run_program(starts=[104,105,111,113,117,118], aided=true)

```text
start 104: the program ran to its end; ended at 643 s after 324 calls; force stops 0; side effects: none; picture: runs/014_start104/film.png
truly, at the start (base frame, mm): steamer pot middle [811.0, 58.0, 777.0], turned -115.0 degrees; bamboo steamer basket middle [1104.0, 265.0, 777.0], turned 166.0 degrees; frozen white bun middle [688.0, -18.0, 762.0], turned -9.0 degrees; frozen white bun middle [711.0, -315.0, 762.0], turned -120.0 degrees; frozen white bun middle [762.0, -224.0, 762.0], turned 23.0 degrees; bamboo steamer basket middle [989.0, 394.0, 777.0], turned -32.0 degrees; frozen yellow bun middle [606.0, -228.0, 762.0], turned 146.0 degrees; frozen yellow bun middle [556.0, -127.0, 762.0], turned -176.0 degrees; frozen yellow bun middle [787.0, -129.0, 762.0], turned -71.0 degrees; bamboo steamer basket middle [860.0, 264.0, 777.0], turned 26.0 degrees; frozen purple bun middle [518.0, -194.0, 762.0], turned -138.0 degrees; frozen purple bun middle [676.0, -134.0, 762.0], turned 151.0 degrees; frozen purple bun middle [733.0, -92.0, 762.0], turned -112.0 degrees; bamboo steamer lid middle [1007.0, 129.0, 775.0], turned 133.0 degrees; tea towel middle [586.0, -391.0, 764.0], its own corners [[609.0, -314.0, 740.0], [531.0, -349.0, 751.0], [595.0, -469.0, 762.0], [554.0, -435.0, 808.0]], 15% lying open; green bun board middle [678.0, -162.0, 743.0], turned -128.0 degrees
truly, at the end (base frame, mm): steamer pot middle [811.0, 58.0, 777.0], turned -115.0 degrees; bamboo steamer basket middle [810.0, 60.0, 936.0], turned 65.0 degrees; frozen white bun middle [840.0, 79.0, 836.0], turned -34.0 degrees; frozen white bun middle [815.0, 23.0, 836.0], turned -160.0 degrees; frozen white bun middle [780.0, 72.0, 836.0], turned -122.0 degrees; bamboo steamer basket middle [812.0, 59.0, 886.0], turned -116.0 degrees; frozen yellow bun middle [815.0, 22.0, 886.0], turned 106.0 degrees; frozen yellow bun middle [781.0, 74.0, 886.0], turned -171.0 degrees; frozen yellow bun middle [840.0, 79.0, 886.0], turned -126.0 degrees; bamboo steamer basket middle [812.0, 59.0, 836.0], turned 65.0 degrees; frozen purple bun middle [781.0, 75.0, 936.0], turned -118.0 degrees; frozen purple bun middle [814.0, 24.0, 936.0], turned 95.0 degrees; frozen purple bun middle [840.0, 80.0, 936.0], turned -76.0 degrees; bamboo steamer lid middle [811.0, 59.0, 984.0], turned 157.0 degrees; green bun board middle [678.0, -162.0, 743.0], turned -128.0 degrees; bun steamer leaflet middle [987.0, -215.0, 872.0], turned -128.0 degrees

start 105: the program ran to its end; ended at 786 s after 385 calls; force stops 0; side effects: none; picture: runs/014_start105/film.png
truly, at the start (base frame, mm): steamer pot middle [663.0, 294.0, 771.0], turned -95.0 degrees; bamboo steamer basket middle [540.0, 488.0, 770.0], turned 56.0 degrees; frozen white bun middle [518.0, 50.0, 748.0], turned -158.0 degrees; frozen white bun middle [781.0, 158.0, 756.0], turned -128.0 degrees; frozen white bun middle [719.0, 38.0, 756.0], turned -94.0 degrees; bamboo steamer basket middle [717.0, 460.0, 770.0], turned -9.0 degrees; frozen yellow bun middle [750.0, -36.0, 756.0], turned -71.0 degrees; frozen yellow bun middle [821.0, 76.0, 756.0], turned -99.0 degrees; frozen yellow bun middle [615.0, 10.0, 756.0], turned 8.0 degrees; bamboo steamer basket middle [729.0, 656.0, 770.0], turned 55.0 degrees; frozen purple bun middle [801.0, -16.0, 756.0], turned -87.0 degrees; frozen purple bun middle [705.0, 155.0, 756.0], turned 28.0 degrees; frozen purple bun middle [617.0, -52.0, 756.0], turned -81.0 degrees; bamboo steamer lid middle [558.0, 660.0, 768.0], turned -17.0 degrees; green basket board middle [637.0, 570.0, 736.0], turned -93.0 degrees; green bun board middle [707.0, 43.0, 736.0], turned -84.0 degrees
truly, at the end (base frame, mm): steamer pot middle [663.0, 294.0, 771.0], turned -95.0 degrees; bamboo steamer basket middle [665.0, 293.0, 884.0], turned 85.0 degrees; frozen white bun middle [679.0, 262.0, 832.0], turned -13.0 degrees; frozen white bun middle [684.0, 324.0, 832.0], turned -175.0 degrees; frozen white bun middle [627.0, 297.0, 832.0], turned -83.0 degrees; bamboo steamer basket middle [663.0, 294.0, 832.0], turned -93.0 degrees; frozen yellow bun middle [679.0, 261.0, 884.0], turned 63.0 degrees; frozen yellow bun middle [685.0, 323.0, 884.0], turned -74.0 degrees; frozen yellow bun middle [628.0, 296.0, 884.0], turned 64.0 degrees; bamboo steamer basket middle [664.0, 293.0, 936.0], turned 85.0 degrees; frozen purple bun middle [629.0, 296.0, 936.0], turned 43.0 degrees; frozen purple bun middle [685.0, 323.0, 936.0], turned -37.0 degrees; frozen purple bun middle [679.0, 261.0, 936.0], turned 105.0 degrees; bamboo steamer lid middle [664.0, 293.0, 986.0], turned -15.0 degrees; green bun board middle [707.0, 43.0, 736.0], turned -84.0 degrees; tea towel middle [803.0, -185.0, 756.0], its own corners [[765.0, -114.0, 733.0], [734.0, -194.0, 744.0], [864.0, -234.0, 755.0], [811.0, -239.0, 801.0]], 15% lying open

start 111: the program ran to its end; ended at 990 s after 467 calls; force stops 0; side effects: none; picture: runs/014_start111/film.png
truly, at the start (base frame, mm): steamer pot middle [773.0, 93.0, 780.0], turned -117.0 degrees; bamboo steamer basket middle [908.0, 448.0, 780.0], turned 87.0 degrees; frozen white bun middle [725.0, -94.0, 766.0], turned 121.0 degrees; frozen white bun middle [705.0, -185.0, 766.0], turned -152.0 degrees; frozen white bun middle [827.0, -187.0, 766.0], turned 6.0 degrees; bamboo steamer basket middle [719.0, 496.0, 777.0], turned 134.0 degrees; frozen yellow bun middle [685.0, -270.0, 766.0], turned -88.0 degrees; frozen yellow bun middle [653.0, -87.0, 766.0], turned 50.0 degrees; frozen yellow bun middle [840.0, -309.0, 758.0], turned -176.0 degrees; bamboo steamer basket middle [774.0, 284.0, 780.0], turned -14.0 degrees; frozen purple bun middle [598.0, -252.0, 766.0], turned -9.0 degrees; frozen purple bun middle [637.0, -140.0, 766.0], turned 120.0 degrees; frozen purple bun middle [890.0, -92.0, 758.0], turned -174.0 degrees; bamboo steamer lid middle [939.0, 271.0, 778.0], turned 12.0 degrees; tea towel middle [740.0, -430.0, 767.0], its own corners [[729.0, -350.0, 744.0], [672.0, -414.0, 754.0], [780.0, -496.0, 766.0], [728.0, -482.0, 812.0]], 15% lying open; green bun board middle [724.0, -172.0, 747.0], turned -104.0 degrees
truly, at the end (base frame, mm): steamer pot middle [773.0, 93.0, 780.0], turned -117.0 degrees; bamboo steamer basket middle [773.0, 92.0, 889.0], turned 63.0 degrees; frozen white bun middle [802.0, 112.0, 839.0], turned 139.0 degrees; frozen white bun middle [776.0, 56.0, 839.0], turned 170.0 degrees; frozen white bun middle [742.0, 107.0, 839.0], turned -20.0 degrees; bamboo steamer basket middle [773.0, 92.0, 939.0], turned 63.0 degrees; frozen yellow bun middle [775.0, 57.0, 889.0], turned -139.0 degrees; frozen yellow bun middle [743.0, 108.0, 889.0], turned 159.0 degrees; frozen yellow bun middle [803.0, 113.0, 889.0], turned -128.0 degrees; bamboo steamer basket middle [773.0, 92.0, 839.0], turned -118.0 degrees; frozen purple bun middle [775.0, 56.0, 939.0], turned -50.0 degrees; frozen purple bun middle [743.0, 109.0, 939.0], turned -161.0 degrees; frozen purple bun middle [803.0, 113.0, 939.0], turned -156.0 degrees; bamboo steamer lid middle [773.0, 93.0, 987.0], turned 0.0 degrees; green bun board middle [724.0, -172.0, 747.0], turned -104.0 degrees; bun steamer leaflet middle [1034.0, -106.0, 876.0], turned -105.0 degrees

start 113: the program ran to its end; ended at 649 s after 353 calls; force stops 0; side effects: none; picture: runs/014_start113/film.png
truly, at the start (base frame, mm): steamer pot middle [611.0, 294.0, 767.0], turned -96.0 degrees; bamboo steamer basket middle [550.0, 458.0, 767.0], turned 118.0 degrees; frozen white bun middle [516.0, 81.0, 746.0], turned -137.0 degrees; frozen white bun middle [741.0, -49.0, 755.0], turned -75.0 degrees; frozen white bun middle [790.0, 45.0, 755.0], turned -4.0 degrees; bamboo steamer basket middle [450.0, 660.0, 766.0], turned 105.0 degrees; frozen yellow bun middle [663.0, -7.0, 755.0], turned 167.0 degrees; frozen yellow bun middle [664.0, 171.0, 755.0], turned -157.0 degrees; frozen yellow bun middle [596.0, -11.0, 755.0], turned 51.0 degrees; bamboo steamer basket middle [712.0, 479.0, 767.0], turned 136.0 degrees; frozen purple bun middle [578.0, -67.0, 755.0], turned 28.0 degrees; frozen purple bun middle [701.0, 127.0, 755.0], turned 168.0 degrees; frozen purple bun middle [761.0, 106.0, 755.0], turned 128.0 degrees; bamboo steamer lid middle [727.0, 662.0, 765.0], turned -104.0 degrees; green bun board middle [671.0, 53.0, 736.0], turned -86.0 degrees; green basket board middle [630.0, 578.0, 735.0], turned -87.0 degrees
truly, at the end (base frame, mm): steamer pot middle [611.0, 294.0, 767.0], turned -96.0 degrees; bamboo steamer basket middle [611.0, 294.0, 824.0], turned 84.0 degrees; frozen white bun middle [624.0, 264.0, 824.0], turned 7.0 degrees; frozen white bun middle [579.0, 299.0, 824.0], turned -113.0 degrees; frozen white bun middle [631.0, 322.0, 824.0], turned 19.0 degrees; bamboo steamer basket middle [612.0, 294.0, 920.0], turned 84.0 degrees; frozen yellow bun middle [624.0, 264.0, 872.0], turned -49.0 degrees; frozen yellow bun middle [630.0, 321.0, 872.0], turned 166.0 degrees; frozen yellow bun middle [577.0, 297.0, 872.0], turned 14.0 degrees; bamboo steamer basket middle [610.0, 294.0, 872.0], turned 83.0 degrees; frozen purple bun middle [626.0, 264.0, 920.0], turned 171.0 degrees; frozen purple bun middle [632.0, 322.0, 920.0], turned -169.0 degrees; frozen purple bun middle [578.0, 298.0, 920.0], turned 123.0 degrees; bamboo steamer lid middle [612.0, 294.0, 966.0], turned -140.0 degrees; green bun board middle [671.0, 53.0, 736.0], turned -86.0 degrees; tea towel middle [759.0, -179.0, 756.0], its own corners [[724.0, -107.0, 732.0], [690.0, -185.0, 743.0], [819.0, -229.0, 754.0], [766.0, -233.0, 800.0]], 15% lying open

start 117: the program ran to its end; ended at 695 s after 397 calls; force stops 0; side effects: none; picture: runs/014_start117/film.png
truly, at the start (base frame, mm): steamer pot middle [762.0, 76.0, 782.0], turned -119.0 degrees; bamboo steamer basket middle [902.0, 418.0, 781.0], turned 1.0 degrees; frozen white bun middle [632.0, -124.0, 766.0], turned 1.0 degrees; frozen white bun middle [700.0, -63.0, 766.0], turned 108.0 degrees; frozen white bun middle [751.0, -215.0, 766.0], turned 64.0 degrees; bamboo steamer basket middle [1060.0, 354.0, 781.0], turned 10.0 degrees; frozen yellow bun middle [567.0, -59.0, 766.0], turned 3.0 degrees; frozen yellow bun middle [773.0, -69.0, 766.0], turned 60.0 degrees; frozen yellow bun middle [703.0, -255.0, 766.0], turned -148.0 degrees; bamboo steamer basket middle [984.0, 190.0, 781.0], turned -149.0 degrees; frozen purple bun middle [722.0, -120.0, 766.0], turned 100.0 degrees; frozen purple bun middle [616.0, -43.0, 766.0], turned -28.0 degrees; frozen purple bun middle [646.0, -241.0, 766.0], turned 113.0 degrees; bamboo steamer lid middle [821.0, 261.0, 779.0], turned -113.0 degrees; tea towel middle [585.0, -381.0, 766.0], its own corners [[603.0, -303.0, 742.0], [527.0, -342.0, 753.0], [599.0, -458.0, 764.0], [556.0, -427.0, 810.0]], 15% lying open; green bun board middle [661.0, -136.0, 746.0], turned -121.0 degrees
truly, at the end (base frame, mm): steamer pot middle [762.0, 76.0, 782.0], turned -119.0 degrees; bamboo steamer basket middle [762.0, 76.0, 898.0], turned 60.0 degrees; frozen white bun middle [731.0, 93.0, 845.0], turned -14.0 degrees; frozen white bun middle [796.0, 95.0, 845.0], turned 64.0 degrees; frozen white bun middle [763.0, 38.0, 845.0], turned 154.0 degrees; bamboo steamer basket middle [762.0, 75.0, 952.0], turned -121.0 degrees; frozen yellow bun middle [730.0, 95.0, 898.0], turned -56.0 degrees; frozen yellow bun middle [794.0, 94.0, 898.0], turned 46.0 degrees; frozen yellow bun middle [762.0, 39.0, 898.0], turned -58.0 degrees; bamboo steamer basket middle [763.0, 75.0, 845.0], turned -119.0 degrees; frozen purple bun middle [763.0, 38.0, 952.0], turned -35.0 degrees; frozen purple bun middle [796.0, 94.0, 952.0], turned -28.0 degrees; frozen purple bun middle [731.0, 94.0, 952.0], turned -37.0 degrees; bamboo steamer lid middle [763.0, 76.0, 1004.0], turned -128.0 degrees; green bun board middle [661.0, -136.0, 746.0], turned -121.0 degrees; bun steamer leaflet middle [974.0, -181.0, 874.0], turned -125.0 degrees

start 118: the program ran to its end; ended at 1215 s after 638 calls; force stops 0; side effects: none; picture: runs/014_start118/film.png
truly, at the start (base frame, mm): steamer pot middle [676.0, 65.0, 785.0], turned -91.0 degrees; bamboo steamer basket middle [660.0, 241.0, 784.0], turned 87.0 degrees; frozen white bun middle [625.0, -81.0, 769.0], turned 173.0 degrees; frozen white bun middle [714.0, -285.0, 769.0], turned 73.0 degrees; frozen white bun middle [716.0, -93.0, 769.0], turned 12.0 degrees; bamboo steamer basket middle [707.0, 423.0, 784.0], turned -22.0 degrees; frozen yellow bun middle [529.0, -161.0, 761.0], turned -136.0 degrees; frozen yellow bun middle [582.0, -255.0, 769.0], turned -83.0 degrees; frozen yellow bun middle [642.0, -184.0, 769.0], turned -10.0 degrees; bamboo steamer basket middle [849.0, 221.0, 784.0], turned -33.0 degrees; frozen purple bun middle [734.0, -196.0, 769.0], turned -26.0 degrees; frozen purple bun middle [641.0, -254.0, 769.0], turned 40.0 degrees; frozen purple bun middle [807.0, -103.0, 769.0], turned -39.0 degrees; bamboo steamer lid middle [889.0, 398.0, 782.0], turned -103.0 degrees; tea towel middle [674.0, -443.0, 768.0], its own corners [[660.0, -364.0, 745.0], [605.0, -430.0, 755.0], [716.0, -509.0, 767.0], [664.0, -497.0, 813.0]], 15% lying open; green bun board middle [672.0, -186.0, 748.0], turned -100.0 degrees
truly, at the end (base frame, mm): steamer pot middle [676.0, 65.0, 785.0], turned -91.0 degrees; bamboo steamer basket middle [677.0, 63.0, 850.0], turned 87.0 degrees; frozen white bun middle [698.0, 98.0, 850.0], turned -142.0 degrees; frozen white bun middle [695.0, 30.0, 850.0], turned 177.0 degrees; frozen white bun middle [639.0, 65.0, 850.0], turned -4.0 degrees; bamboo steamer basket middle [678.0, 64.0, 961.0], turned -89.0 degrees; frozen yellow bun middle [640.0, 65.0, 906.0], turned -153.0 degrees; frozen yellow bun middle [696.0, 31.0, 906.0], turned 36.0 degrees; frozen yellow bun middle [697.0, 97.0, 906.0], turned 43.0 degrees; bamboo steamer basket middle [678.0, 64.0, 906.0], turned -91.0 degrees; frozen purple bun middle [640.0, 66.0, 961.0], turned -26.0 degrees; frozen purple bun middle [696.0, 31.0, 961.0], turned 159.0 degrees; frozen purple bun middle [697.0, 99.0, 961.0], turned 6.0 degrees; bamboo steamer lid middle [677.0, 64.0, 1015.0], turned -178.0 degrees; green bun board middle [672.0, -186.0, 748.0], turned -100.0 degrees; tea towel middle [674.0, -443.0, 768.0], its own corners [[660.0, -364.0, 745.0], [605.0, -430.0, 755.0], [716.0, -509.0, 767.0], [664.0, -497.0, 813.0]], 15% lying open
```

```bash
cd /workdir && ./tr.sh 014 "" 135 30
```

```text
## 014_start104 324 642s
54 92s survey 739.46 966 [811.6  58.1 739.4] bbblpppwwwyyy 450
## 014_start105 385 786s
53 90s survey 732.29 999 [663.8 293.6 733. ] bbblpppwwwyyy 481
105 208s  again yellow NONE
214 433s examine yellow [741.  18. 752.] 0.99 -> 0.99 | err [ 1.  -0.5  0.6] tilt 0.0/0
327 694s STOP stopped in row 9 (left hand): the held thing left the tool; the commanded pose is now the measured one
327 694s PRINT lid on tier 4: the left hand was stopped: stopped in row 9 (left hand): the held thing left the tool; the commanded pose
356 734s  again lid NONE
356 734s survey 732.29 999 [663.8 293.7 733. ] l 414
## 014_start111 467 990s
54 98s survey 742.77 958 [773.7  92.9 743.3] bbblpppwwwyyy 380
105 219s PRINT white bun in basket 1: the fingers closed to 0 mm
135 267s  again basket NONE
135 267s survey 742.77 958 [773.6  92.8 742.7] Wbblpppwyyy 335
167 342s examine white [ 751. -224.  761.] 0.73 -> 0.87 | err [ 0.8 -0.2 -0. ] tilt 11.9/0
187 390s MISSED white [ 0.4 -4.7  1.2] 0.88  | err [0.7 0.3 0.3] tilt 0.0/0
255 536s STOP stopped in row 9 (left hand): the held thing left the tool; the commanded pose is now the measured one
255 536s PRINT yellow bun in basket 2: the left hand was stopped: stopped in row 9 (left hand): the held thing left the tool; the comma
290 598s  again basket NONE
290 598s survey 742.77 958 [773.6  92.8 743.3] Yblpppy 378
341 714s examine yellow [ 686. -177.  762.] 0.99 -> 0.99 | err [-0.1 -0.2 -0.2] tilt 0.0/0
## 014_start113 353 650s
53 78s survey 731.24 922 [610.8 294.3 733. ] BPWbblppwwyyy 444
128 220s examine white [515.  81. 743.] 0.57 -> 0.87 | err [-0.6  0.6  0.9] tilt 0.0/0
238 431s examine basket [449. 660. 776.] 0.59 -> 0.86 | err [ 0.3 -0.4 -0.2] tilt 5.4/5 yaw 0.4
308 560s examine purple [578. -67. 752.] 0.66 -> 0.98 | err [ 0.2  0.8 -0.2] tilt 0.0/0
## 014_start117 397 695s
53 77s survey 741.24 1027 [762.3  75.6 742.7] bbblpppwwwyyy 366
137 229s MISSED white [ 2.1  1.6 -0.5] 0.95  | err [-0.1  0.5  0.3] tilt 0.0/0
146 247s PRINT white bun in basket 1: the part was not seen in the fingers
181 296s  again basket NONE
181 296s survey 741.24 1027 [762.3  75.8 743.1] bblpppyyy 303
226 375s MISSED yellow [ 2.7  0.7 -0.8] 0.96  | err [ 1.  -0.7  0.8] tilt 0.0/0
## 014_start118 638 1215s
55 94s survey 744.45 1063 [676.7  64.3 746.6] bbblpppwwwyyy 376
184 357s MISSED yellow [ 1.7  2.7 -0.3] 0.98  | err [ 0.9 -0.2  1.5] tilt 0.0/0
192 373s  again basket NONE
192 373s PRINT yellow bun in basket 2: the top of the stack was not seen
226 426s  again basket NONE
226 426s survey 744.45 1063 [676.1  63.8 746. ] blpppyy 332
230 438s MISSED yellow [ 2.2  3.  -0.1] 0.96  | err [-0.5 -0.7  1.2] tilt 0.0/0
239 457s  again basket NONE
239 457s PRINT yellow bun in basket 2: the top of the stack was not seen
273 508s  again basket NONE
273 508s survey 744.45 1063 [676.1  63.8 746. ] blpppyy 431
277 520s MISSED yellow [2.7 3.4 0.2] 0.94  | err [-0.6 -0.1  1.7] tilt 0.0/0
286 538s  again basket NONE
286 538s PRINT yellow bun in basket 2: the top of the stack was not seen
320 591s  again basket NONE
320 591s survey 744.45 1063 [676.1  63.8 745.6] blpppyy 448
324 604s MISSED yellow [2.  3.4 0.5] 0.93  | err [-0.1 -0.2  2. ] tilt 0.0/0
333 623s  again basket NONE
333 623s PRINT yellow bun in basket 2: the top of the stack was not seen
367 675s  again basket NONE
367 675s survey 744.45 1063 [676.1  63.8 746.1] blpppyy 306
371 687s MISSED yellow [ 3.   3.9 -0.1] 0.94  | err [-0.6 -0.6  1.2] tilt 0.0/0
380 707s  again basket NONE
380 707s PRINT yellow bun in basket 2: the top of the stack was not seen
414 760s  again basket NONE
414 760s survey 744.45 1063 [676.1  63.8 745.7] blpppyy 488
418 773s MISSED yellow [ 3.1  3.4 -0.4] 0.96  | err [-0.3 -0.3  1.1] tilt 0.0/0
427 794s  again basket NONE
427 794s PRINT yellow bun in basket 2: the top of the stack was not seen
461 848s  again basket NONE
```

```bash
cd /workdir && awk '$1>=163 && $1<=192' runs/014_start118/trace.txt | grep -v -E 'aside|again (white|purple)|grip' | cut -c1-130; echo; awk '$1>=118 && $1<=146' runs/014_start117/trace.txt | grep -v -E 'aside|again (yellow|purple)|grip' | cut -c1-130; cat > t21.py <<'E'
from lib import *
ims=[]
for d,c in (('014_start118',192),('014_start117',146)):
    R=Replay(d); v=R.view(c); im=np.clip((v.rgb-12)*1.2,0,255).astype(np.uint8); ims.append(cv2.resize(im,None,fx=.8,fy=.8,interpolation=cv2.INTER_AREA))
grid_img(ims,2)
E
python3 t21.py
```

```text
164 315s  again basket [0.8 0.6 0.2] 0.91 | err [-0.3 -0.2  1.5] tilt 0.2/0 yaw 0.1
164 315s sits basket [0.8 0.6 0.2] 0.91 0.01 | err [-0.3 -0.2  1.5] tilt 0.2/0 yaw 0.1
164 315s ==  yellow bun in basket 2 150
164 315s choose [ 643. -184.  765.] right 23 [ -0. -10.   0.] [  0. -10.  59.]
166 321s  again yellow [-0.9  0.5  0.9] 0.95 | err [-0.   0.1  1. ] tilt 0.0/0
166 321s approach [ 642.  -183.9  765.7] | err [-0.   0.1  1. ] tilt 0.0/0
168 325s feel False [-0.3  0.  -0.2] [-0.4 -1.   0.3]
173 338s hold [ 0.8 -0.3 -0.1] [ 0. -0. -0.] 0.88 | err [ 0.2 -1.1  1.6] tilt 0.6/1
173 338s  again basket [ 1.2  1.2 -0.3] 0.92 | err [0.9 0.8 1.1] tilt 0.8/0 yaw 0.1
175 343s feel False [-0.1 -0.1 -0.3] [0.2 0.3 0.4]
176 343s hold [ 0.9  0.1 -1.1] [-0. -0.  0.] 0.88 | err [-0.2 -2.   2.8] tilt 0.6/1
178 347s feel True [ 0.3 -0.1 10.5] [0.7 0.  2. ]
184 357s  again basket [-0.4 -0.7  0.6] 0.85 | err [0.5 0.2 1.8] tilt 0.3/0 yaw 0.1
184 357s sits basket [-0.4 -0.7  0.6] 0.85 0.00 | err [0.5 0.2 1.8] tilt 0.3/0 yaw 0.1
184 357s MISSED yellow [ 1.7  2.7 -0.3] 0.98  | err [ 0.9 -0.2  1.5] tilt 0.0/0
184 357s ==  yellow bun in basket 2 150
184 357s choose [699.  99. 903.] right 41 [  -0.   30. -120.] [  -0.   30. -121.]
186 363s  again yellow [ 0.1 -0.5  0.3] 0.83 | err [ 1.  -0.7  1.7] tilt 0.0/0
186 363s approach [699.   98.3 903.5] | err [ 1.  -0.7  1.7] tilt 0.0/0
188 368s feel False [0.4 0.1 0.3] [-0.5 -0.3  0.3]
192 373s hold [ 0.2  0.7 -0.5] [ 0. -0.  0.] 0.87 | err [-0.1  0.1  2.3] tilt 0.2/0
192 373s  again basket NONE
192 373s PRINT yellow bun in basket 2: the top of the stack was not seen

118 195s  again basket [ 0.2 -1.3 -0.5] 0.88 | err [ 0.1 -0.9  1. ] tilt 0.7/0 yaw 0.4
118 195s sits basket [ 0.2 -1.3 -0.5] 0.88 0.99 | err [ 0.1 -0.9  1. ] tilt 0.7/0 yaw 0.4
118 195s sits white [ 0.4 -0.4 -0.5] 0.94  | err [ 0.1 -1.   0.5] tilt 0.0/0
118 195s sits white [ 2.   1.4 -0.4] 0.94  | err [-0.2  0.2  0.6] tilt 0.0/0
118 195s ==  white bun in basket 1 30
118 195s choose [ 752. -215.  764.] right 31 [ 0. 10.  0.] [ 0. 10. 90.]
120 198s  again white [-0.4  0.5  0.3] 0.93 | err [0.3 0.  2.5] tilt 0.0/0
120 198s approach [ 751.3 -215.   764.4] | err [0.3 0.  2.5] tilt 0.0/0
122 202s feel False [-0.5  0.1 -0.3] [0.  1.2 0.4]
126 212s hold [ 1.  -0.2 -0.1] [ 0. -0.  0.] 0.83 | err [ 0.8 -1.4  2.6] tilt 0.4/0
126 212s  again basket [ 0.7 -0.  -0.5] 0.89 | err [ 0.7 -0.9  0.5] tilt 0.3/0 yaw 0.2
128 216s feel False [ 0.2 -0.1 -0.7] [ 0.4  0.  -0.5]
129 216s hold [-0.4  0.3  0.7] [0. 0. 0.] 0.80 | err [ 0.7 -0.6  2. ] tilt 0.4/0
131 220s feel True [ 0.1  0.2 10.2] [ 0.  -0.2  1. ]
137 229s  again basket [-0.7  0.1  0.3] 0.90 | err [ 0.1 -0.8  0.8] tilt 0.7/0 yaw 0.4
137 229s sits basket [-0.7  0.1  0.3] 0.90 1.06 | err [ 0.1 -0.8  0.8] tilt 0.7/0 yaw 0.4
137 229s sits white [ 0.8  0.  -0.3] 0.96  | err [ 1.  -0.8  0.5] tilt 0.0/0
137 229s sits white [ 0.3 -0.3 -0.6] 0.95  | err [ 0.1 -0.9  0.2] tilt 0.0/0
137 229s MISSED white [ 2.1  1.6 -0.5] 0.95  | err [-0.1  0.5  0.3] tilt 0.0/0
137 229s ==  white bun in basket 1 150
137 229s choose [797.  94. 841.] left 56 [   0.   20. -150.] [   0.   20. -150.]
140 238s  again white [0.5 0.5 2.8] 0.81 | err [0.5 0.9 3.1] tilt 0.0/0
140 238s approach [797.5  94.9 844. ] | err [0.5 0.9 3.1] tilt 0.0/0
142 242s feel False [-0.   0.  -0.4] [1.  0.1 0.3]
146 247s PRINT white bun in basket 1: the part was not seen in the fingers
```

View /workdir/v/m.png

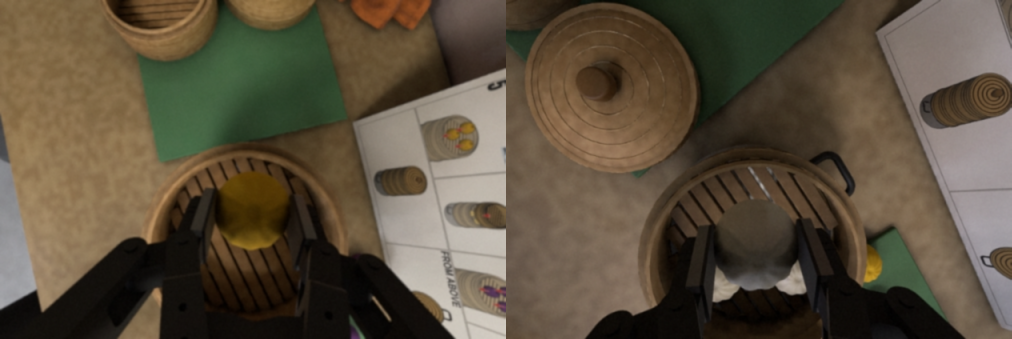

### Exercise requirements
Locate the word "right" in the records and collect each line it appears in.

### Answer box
164 315s choose [ 643. -184.  765.] right 23 [ -0. -10.   0.] [  0. -10.  59.]
184 357s choose [699.  99. 903.] right 41 [  -0.   30. -120.] [  -0.   30. -121.]
118 195s choose [ 752. -215.  764.] right 31 [ 0. 10.  0.] [ 0. 10. 90.]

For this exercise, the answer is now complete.